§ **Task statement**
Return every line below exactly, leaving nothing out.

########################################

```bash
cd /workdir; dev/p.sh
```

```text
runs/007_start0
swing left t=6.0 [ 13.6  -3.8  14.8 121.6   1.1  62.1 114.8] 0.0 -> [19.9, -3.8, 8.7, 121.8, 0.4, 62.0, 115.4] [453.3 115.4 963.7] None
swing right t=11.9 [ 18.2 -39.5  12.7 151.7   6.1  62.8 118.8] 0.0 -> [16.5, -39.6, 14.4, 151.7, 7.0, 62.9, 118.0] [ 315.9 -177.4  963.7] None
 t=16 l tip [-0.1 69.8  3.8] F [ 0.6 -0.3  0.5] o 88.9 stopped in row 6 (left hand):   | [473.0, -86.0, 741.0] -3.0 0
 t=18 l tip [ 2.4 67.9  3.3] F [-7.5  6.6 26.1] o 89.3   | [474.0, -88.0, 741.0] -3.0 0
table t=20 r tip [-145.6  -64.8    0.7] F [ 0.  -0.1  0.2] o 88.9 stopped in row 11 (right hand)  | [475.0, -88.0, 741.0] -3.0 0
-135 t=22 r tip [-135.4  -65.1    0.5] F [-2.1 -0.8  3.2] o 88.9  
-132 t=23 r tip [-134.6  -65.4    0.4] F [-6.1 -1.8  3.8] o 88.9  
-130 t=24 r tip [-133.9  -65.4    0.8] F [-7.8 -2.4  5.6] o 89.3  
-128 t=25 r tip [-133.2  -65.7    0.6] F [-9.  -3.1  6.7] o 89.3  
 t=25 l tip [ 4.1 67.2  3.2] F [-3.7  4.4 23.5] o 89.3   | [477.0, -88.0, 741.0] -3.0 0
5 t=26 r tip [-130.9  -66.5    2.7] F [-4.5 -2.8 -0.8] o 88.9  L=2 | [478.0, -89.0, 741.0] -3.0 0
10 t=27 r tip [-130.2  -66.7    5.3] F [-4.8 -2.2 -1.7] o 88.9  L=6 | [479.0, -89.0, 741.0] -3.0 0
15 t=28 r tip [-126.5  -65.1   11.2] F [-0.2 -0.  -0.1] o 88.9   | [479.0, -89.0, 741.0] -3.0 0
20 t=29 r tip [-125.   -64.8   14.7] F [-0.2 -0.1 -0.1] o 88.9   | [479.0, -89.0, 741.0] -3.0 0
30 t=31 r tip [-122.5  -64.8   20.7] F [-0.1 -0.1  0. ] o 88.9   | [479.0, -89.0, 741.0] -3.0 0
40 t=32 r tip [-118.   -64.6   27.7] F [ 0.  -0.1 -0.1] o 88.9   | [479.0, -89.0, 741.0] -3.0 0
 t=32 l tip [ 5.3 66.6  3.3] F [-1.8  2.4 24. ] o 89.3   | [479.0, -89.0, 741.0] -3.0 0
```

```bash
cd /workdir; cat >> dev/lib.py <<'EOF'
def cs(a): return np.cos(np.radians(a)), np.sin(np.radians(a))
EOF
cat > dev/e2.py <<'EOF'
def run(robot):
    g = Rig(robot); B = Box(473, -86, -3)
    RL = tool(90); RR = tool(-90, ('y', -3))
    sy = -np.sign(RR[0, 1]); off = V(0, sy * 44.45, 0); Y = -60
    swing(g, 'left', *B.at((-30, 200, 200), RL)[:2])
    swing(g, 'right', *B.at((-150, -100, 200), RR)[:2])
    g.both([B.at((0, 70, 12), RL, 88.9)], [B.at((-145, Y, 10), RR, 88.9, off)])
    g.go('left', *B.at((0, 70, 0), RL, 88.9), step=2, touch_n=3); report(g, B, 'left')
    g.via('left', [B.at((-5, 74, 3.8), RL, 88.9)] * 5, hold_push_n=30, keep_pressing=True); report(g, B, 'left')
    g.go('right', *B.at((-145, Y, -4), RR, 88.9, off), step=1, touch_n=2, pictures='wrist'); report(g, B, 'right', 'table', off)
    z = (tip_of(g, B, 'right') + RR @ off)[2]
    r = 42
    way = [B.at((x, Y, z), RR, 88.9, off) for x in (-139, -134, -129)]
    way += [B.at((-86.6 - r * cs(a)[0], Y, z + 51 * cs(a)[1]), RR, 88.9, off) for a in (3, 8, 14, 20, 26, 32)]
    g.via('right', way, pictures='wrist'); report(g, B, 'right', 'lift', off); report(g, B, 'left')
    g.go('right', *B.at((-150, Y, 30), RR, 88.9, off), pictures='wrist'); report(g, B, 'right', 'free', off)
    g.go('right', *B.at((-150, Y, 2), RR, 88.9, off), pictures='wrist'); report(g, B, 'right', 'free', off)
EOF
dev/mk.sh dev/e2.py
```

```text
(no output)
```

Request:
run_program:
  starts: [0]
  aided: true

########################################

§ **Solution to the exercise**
```bash
cd /workdir; dev/p.sh
```

```text
runs/007_start0
swing left t=6.0 [ 13.6  -3.8  14.8 121.6   1.1  62.1 114.8] 0.0 -> [19.9, -3.8, 8.7, 121.8, 0.4, 62.0, 115.4] [453.3 115.4 963.7] None
swing right t=11.9 [ 18.2 -39.5  12.7 151.7   6.1  62.8 118.8] 0.0 -> [16.5, -39.6, 14.4, 151.7, 7.0, 62.9, 118.0] [ 315.9 -177.4  963.7] None
 t=16 l tip [-0.1 69.8  3.8] F [ 0.6 -0.3  0.5] o 88.9 stopped in row 6 (left hand):   | [473.0, -86.0, 741.0] -3.0 0
 t=18 l tip [ 2.4 67.9  3.3] F [-7.5  6.6 26.1] o 89.3   | [474.0, -88.0, 741.0] -3.0 0
table t=20 r tip [-145.6  -64.8    0.7] F [ 0.  -0.1  0.2] o 88.9 stopped in row 11 (right hand)  | [475.0, -88.0, 741.0] -3.0 0
-135 t=22 r tip [-135.4  -65.1    0.5] F [-2.1 -0.8  3.2] o 88.9  
-132 t=23 r tip [-134.6  -65.4    0.4] F [-6.1 -1.8  3.8] o 88.9  
-130 t=24 r tip [-133.9  -65.4    0.8] F [-7.8 -2.4  5.6] o 89.3  
-128 t=25 r tip [-133.2  -65.7    0.6] F [-9.  -3.1  6.7] o 89.3  
 t=25 l tip [ 4.1 67.2  3.2] F [-3.7  4.4 23.5] o 89.3   | [477.0, -88.0, 741.0] -3.0 0
5 t=26 r tip [-130.9  -66.5    2.7] F [-4.5 -2.8 -0.8] o 88.9  L=2 | [478.0, -89.0, 741.0] -3.0 0
10 t=27 r tip [-130.2  -66.7    5.3] F [-4.8 -2.2 -1.7] o 88.9  L=6 | [479.0, -89.0, 741.0] -3.0 0
15 t=28 r tip [-126.5  -65.1   11.2] F [-0.2 -0.  -0.1] o 88.9   | [479.0, -89.0, 741.0] -3.0 0
20 t=29 r tip [-125.   -64.8   14.7] F [-0.2 -0.1 -0.1] o 88.9   | [479.0, -89.0, 741.0] -3.0 0
30 t=31 r tip [-122.5  -64.8   20.7] F [-0.1 -0.1  0. ] o 88.9   | [479.0, -89.0, 741.0] -3.0 0
40 t=32 r tip [-118.   -64.6   27.7] F [ 0.  -0.1 -0.1] o 88.9   | [479.0, -89.0, 741.0] -3.0 0
 t=32 l tip [ 5.3 66.6  3.3] F [-1.8  2.4 24. ] o 89.3   | [479.0, -89.0, 741.0] -3.0 0
```

```bash
cd /workdir; cat >> dev/lib.py <<'EOF'
def cs(a): return np.cos(np.radians(a)), np.sin(np.radians(a))
EOF
cat > dev/e2.py <<'EOF'
def run(robot):
    g = Rig(robot); B = Box(473, -86, -3)
    RL = tool(90); RR = tool(-90, ('y', -3))
    sy = -np.sign(RR[0, 1]); off = V(0, sy * 44.45, 0); Y = -60
    swing(g, 'left', *B.at((-30, 200, 200), RL)[:2])
    swing(g, 'right', *B.at((-150, -100, 200), RR)[:2])
    g.both([B.at((0, 70, 12), RL, 88.9)], [B.at((-145, Y, 10), RR, 88.9, off)])
    g.go('left', *B.at((0, 70, 0), RL, 88.9), step=2, touch_n=3); report(g, B, 'left')
    g.via('left', [B.at((-5, 74, 3.8), RL, 88.9)] * 5, hold_push_n=30, keep_pressing=True); report(g, B, 'left')
    g.go('right', *B.at((-145, Y, -4), RR, 88.9, off), step=1, touch_n=2, pictures='wrist'); report(g, B, 'right', 'table', off)
    z = (tip_of(g, B, 'right') + RR @ off)[2]
    r = 42
    way = [B.at((x, Y, z), RR, 88.9, off) for x in (-139, -134, -129)]
    way += [B.at((-86.6 - r * cs(a)[0], Y, z + 51 * cs(a)[1]), RR, 88.9, off) for a in (3, 8, 14, 20, 26, 32)]
    g.via('right', way, pictures='wrist'); report(g, B, 'right', 'lift', off); report(g, B, 'left')
    g.go('right', *B.at((-150, Y, 30), RR, 88.9, off), pictures='wrist'); report(g, B, 'right', 'free', off)
    g.go('right', *B.at((-150, Y, 2), RR, 88.9, off), pictures='wrist'); report(g, B, 'right', 'free', off)
EOF
dev/mk.sh dev/e2.py
```

```text
(no output)
```

Request:
run_program:
  starts: [0]
  aided: true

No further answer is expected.